Diagnosing Juvenile Retinoschisis: This disease can be detected during infancy. But, sometimes it may not be observed and can be diagnosed until the child grows a little older.
- A child suffering from this disease may not be aware of it’s presence and would suffer from gradual loss in vision.
- Different imaging techniques like optical coherence tomography (OCT) are now available to clearly detect and differentiate juvenile retinoschisis from other eye diseases.
- Also, an electroretinogram can be used to find out the the retinal problems.
- Various gene tests are also available for finding out the presence of defective RS1 genes.
Treating Juvenile Retinoschisis: Unfortunately, there is no treatment for this disorder and it’s progress can’t be halted.
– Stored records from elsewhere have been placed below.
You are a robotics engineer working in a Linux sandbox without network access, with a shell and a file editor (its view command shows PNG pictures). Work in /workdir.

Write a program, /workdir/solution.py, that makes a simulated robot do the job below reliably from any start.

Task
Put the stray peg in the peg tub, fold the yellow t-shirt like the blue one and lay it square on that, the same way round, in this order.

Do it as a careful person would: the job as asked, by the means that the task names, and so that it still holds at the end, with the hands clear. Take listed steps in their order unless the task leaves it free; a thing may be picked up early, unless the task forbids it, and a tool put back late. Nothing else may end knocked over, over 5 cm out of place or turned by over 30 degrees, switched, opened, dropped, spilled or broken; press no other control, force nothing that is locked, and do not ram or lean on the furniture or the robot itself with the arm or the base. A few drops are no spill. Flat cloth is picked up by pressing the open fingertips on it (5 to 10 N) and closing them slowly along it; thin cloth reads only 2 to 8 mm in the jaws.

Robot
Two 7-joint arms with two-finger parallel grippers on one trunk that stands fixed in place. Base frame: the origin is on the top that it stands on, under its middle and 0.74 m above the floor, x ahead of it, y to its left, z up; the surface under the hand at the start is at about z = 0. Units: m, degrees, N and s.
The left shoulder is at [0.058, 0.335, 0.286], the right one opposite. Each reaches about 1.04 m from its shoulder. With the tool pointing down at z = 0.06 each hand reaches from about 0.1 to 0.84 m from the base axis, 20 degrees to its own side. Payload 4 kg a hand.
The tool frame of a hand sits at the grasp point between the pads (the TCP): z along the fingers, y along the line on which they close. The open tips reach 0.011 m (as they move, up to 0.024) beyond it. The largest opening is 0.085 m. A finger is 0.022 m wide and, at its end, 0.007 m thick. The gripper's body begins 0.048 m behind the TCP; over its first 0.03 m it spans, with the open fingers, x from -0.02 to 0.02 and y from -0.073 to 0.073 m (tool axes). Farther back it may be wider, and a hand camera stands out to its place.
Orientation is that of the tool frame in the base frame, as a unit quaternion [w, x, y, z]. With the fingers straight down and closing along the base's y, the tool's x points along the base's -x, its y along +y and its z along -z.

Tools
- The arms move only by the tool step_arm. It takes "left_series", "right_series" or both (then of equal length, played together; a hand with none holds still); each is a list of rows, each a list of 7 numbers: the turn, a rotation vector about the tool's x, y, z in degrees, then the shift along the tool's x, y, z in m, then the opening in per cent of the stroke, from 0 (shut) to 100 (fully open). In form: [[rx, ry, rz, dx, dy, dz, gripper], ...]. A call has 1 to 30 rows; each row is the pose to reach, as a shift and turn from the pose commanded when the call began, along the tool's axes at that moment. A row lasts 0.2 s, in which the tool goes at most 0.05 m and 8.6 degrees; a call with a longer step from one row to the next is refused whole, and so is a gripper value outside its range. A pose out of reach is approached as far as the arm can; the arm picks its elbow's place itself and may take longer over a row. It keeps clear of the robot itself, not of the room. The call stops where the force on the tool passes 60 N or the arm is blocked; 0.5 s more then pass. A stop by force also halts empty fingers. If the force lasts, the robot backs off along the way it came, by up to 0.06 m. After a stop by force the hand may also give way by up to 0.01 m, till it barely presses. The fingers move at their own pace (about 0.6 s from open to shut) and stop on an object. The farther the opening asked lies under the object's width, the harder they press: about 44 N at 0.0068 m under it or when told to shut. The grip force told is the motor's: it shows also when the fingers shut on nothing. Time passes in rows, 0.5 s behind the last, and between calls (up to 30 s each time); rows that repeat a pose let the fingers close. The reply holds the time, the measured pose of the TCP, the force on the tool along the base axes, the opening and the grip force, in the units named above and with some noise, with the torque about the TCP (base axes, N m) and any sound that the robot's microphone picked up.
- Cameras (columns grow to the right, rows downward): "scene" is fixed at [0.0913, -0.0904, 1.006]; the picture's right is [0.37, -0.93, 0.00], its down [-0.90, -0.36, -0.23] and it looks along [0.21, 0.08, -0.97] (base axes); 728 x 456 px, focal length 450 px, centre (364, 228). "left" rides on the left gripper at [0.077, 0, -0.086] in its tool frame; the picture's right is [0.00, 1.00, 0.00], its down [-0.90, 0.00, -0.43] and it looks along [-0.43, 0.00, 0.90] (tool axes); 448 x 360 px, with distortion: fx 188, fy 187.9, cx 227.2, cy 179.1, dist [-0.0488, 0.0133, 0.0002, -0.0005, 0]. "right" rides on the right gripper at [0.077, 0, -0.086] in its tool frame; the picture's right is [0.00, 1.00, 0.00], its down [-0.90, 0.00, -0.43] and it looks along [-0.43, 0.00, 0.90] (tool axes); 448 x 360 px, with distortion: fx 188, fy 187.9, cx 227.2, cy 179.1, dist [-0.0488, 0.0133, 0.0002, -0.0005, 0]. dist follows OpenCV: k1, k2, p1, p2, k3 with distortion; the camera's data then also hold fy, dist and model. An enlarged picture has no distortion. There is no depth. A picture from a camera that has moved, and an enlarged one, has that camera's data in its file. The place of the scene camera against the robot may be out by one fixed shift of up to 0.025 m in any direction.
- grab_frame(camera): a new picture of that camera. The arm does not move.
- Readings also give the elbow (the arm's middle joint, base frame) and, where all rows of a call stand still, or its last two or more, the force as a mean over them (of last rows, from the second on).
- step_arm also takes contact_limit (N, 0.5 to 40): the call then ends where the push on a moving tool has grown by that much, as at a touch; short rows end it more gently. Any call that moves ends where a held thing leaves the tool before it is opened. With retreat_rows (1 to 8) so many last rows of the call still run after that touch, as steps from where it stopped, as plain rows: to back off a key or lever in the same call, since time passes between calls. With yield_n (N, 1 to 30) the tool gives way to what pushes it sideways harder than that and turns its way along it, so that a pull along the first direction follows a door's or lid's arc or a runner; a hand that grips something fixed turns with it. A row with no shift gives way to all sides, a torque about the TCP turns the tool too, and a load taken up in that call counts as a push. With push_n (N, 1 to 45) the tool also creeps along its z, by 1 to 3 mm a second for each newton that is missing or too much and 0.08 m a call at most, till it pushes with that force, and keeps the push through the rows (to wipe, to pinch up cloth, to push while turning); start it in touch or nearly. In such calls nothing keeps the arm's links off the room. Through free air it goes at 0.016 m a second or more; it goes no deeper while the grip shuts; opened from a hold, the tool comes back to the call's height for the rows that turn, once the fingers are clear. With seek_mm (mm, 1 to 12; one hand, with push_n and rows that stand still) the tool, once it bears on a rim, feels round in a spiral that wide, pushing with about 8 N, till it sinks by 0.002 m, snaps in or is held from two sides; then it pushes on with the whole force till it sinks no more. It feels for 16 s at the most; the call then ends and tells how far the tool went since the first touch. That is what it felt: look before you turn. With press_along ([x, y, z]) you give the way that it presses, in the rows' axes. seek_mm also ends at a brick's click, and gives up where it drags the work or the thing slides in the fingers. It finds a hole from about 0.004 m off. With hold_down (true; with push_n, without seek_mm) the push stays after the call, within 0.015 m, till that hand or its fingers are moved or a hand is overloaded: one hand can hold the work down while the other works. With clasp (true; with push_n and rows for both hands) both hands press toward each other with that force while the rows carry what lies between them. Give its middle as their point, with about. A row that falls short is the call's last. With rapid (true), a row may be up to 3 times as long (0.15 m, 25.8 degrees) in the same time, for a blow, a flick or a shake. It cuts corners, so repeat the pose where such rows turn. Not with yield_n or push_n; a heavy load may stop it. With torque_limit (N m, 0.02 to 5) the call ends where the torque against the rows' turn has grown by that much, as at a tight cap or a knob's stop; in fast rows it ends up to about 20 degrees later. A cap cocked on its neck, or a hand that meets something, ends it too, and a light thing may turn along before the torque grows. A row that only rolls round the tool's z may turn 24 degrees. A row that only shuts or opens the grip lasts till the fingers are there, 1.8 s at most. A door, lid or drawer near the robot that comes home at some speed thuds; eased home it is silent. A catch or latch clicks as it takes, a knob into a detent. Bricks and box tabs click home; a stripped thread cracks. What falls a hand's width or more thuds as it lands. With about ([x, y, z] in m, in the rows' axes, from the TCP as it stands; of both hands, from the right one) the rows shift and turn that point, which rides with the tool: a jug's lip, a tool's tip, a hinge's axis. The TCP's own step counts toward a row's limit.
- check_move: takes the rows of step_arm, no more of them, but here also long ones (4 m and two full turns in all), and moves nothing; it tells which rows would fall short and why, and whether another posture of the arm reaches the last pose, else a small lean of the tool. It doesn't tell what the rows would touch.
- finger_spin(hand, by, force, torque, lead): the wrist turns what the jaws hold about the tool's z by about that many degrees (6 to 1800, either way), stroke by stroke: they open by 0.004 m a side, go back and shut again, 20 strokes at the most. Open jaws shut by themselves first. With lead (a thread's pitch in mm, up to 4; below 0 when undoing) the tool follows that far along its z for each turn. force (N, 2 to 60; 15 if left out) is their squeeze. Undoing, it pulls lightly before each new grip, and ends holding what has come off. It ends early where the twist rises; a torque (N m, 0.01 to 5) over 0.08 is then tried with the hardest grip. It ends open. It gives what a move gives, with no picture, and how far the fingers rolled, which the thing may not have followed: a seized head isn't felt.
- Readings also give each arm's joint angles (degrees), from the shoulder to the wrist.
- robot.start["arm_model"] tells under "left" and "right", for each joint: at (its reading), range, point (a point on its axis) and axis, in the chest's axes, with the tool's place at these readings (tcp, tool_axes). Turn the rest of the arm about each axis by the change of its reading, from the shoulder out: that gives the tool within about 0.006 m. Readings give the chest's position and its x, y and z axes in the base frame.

- Performing a surgery may be necessary in case there is a retinal detachment or to deal with vitreous haemorrhage.
- Low vision aids and adaptive skills training can be useful in dealing with vision loss.
- Identifying family members with defective RS1 genes can prove to be helpful.
X-Chromosome defects can impair vision in boys due to the development of juvenile retinoschisis which is in-fact a genetic defect of the X-Chromosome.